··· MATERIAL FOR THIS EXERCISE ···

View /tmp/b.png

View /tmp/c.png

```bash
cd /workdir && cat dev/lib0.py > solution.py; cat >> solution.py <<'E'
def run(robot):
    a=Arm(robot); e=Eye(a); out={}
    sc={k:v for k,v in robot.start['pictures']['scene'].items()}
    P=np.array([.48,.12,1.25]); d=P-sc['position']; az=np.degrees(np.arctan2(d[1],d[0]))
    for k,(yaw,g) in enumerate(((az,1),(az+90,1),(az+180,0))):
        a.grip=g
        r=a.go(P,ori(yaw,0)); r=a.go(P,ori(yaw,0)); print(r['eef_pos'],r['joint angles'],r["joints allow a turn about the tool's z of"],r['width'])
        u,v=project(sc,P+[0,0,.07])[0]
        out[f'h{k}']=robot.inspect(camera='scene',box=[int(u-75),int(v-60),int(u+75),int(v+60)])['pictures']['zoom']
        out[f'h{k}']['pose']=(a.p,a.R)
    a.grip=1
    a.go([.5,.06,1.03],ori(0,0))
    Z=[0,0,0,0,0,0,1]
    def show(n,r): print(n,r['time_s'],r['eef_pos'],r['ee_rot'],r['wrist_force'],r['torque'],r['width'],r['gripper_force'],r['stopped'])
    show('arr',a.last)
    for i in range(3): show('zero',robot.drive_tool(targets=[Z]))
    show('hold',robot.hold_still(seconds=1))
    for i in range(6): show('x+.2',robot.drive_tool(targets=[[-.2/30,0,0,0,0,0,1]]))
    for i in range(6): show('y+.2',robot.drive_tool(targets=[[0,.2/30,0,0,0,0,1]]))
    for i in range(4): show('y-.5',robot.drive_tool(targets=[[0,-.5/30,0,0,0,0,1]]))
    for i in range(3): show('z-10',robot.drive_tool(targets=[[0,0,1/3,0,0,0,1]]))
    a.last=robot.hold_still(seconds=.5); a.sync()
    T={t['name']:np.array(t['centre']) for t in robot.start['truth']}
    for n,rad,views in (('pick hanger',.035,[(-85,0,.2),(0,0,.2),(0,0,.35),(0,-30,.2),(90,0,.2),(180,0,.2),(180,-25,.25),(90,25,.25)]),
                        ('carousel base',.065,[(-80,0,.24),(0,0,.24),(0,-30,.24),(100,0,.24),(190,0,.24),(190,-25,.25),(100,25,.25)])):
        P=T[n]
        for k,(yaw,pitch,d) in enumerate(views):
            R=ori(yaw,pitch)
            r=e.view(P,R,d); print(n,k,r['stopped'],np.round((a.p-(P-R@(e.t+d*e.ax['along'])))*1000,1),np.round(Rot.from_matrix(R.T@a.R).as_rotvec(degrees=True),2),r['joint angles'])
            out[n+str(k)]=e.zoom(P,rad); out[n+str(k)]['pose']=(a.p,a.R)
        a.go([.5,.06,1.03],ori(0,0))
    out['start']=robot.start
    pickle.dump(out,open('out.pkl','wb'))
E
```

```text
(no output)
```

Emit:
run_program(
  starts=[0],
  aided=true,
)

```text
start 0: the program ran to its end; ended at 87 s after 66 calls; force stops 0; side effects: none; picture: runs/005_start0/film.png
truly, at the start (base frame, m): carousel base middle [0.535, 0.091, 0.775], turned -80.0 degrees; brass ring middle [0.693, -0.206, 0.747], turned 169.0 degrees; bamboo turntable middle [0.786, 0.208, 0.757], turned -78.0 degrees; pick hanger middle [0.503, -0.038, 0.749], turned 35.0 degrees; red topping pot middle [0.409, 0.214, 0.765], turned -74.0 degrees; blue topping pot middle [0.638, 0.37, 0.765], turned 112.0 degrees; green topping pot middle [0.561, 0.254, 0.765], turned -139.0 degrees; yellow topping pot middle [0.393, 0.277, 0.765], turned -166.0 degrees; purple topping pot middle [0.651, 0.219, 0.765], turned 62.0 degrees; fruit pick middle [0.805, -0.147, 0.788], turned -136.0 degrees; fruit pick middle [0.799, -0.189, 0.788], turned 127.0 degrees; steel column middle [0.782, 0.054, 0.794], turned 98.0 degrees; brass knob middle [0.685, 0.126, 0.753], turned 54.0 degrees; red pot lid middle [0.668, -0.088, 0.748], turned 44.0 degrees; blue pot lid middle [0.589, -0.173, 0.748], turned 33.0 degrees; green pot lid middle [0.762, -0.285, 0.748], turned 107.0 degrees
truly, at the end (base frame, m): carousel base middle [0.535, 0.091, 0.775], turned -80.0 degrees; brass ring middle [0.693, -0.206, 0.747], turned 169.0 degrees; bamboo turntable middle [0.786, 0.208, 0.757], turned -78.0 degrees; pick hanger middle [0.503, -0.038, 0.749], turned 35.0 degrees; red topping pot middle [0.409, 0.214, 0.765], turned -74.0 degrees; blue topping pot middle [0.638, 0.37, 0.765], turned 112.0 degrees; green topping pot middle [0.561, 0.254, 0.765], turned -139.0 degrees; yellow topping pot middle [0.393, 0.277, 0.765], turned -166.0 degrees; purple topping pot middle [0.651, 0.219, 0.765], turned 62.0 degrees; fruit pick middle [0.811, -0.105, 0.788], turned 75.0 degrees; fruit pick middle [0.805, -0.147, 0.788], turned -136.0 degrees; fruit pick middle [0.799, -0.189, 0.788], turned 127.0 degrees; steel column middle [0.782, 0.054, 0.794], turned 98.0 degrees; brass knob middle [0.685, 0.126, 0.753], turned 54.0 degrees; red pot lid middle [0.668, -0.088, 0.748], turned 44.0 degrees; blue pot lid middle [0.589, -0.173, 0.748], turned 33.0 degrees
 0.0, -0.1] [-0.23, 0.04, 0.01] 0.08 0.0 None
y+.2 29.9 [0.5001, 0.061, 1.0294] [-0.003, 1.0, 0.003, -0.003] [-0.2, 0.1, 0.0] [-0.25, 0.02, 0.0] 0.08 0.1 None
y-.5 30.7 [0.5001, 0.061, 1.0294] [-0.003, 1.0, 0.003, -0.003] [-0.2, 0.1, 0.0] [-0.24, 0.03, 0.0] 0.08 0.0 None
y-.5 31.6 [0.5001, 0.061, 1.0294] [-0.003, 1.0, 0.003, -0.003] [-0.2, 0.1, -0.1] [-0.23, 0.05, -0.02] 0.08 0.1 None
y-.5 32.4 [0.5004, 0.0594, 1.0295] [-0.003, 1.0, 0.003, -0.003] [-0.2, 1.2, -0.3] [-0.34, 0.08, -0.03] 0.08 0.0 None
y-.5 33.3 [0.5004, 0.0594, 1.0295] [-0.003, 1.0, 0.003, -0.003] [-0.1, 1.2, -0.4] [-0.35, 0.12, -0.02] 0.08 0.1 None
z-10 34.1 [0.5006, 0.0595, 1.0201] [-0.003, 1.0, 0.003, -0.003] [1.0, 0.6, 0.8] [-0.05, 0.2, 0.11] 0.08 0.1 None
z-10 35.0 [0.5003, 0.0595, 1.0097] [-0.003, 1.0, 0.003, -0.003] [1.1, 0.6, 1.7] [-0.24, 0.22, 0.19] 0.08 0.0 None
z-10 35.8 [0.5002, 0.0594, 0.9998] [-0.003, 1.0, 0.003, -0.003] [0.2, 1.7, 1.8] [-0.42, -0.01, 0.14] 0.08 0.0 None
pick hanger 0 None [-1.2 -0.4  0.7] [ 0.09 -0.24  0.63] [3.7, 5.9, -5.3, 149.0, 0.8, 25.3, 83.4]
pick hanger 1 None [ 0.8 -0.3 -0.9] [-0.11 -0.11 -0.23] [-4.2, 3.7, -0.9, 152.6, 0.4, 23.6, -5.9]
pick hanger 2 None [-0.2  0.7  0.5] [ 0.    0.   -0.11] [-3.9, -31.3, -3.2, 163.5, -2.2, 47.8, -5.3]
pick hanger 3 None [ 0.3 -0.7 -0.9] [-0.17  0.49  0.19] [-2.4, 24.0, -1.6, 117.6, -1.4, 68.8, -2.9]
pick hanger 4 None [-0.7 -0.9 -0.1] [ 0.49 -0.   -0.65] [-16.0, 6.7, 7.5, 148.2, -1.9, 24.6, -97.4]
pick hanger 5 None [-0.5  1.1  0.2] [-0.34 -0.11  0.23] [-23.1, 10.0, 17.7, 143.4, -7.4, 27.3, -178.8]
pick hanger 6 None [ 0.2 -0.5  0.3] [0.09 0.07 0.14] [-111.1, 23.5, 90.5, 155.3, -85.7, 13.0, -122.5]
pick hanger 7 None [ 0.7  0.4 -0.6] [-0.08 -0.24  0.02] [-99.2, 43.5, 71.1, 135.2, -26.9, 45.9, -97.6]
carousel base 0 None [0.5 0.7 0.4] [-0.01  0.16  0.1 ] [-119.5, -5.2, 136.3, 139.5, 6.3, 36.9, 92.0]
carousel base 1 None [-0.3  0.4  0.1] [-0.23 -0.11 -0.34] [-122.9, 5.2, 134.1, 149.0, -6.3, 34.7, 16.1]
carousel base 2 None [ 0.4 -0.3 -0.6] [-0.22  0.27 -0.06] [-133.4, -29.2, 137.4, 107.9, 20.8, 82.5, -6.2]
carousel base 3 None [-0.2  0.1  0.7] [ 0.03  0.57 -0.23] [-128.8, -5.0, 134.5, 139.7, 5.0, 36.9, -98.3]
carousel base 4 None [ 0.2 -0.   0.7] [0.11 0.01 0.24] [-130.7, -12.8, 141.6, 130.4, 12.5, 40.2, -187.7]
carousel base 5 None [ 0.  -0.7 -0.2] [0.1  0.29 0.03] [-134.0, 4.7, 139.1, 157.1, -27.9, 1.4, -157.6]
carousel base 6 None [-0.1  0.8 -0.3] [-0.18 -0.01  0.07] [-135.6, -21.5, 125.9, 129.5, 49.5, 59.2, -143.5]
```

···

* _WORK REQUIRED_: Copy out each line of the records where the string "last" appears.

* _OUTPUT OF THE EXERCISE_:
    show('arr',a.last)
    a.last=robot.hold_still(seconds=.5); a.sync()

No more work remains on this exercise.